When we tell stories, verbally, in writing, or through other mediums, we attempt to transport our audience to a place or time where our story could conceivably happen. We have the characters, events and plot points that are vital to telling the story, but in many ways, the setting of a story informs the tone of what’s to come.
The same broad story, taken to new places and settings, can have new life. The change in setting can also alter the details of how the plot proceeds, so that a missing telegram in one becomes a received text message in another, and the actors change their paths accordingly.
There can also be reflections on the same, reducing the precise troubles that the characters have to something we can all identify with. A wizard exhausted by a confrontation with an enemy could be reflected by a foreman at a bar, tired from arguing with a corporate goon. A chase could be on horseback through a desert canyon, and it could be sitting at a pier beside a date, carefully choosing which winding paths of conversation will bring their love interest closer. A doomsday device is as threatening to the world as a grounding seems to an unruly child.
There are basic things that need to be done with our worlds to ensure we don’t shatter the illusion. Some of it is simple – unless it is a magical world, don’t use magic. An oppressive hegemony is unlikely to let its people openly rebel and brandish weapons, unless that suits its own nefarious purposes. You’re not trying to make the reader feel stupid by whipping out a twist that can’t be deduced in retrospect. The point of your story hinges on the main character being an incarnation of the previous unmentioned alien race’s even more unmentioned chief deity? Go away. As I said last time (previous link), trying to do so is the equivalent of printing a full page repeating “HAHA I TRICKED YOU!” throughout.

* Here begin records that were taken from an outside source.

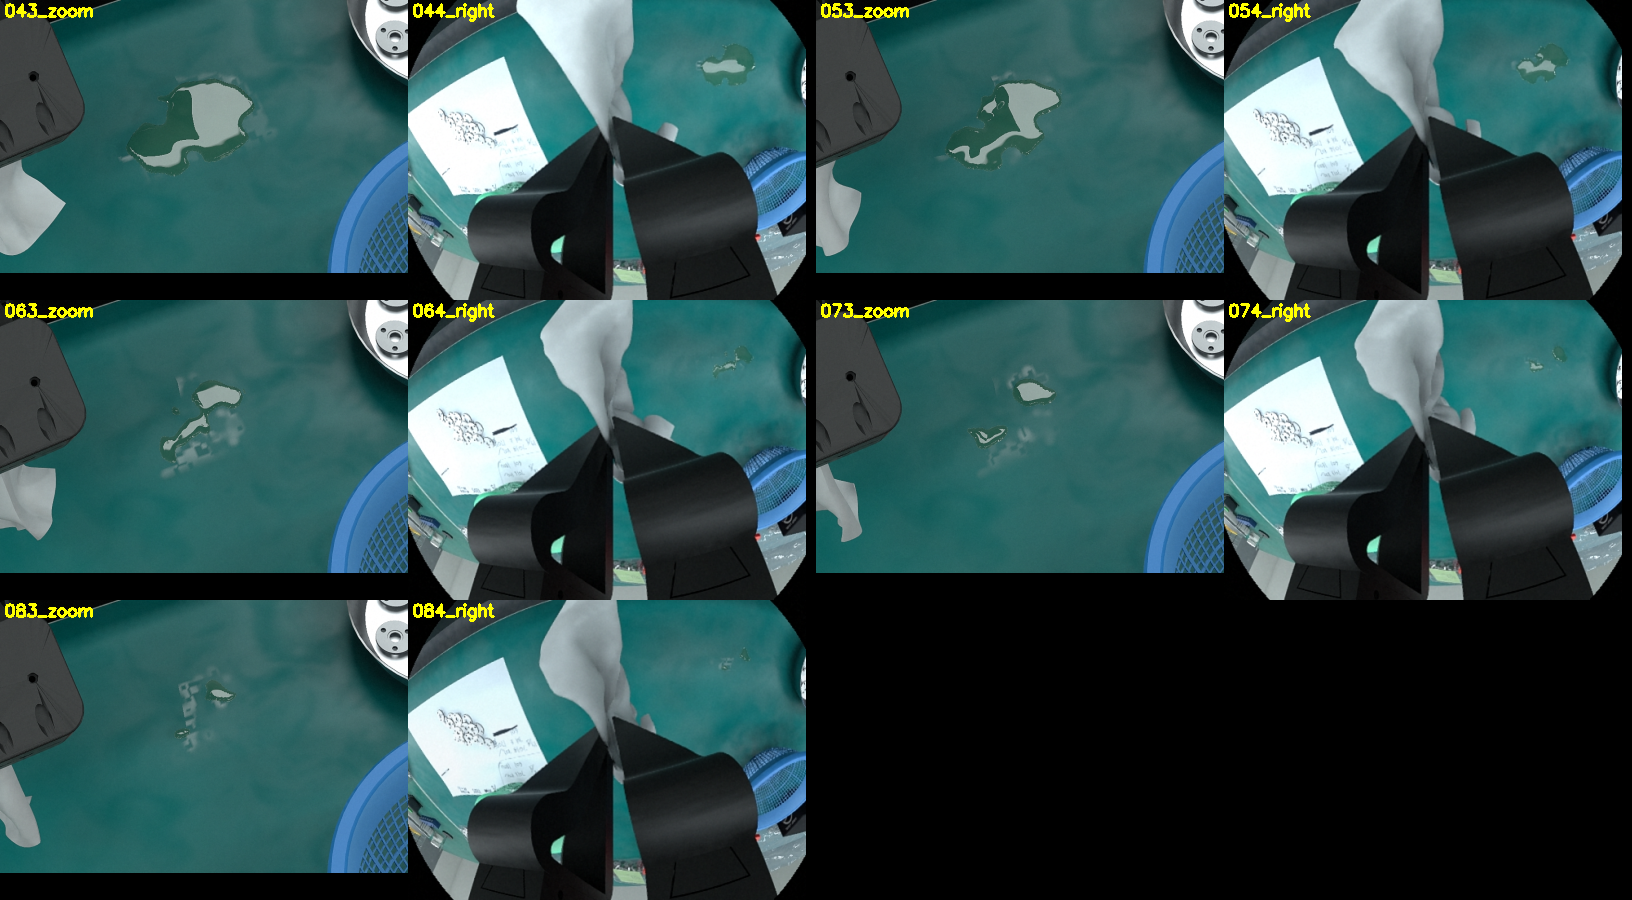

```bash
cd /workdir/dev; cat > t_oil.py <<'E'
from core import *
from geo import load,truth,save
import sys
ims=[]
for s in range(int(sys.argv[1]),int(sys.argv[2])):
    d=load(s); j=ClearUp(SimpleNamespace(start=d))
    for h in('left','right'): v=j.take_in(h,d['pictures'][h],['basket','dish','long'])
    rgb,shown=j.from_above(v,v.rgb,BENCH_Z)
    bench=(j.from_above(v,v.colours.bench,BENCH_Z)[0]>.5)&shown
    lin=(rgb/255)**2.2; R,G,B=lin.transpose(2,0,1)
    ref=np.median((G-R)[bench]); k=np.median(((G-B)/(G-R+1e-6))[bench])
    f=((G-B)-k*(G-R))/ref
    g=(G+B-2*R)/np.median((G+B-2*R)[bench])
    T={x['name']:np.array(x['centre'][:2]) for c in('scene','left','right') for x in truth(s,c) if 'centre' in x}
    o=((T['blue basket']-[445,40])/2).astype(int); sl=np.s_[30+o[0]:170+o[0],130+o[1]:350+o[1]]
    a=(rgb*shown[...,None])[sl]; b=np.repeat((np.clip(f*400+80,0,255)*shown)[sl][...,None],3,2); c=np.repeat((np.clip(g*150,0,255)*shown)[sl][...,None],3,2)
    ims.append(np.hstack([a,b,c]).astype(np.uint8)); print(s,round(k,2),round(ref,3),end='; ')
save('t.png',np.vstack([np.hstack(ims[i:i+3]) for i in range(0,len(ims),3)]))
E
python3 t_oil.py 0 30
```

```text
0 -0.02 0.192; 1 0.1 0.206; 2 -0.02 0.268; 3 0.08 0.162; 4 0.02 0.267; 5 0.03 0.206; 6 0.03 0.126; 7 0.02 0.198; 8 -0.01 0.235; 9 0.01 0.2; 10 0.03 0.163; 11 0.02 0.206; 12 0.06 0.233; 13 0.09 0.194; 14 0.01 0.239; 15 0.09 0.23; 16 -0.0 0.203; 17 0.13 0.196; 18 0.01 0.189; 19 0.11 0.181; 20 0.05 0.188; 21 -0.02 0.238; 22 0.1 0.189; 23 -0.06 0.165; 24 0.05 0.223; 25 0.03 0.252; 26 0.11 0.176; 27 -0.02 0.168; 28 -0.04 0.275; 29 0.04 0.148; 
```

So yes, that’s been addressed previously on Fictioner’s Net 😛
There are other details that will pull someone out of your story, but they’re not ones that pull everyone out. A deputy fires six shots at the cattle rustler with his fully-loaded LeMat Revolver before he runs empty? Big deal (to most of us), but there’ll be someone that has that line pull them out of a story. Anecdotes about such things abound – doctors who can’t watch TV surgery, a cop who can’t take a detective novel seriously, and well, locals who hate what someone that’s never been to their city does to it in their books. I’m sure there are people that lived in New York or London that can offer a novel with an accurate representation of their cities, but I’m more than certain it tends toward generic city with a few globally-known landmarks in most cases.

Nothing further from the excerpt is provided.